El apóstata, en cambio, se sustrae a la finalidad misma de su existencia, a la proyección última de su actus essendi que tiene por antecedente inmediato a la nada y por vocación el Todo, consumando una conversión de signo opuesto, una tensión voluntaria hacia la nada. Se trata, en definitiva, de la distinción que puede hacerse entre el pecado sic et simpliciter y el pecado contra el Espíritu Santo: éste último -en el que incurre sin atenuantes el apóstata- cierra, como es sabido, las puertas del perdón de Dios.
¿Se puede hablar con propiedad de apostasía de la Iglesia, o más bien conviene referirse a la apostasía en la Iglesia o en determinados miembros de ella?
San Pablo, en la Segunda a los Tesalonicenses, establece la cronología escatológica apostasía → manifestación del Adversario → Parusía. Queda claro que la alusión antonomástica que hace el Apóstol al crimen de apostasía (entendida aquí en sentido colectivo y no meramente personal) supone, por lo mismo, la previa propagación del Evangelio y la conversión de las gentes –de lo contrario, no podría hablarse de ulterior apostasía, que no es sino una abjuración de la fe otrora profesada, vigente en la legislación y en los hábitos de las sociedades.
Se trata del fenómeno históricamente probado de la “pleamar” y la “bajamar” del cristianismo, que ya los primitivos cristianos podían aventurar compaginando las profecías manadas de los mismos labios del Señor acerca de la expansión del Reino al modo de la semilla de mostaza, que se vuelve el más espacioso de los arbustos, y de la prevaricación última -allí cuando, a Su venida, el Hijo del hombre ya no encontrará fe sobre la tierra.

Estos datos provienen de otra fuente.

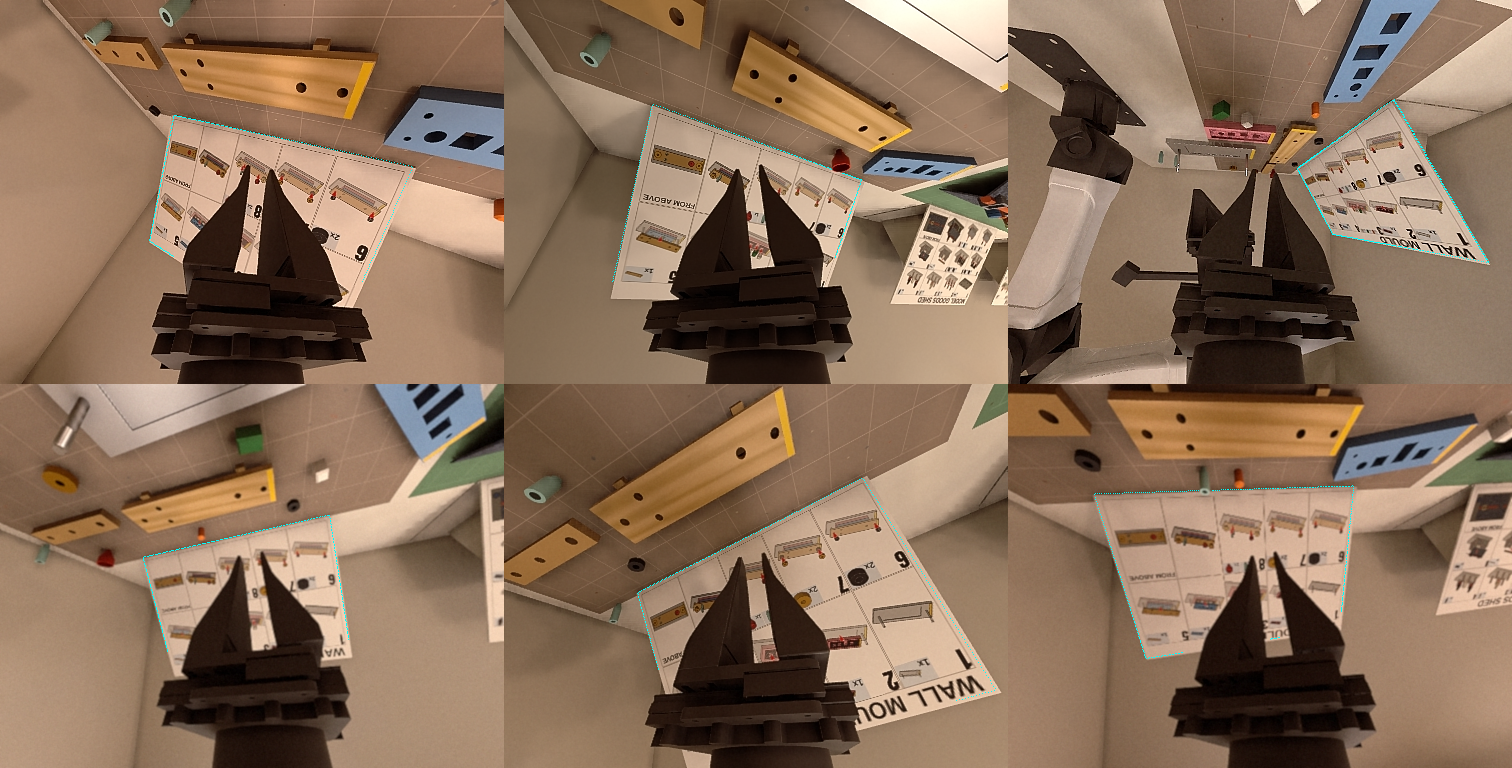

La indefectibilidad de la Iglesia y las mismas garantías dadas a este respecto por su divino Fundador acerca de la no prevalencia sobre ella de las puertas del infierno, hacen ciertamente inapropiado hablar de «apostasía de la Iglesia». Lo que sí, ¡ay!, se verifica sin atenuantes es la apostasía generalizada de las sociedades otrora cristianas y de una multitud tal de miembros de la Iglesia (y tan encumbrados en la Jerarquía), que no es en modo alguno hiperbólico hablar -hasta donde esto resulte posible- de una sustitución demoníaca, al modo de células malignas que hubiesen proliferado en el organismo de un hombre reduciéndolo a lastimoso estado y forzándolo al ejercicio de las mínimas funciones vitales como para darlo aún por vivo. Sabemos por fe que el Señor no dejará que transcurran los últimos estertores de este organismo sobrenatural y visible antes de acudir a salvar a los suyos, forasteros entre las ruinas de lo que alguna vez fue Su heredad.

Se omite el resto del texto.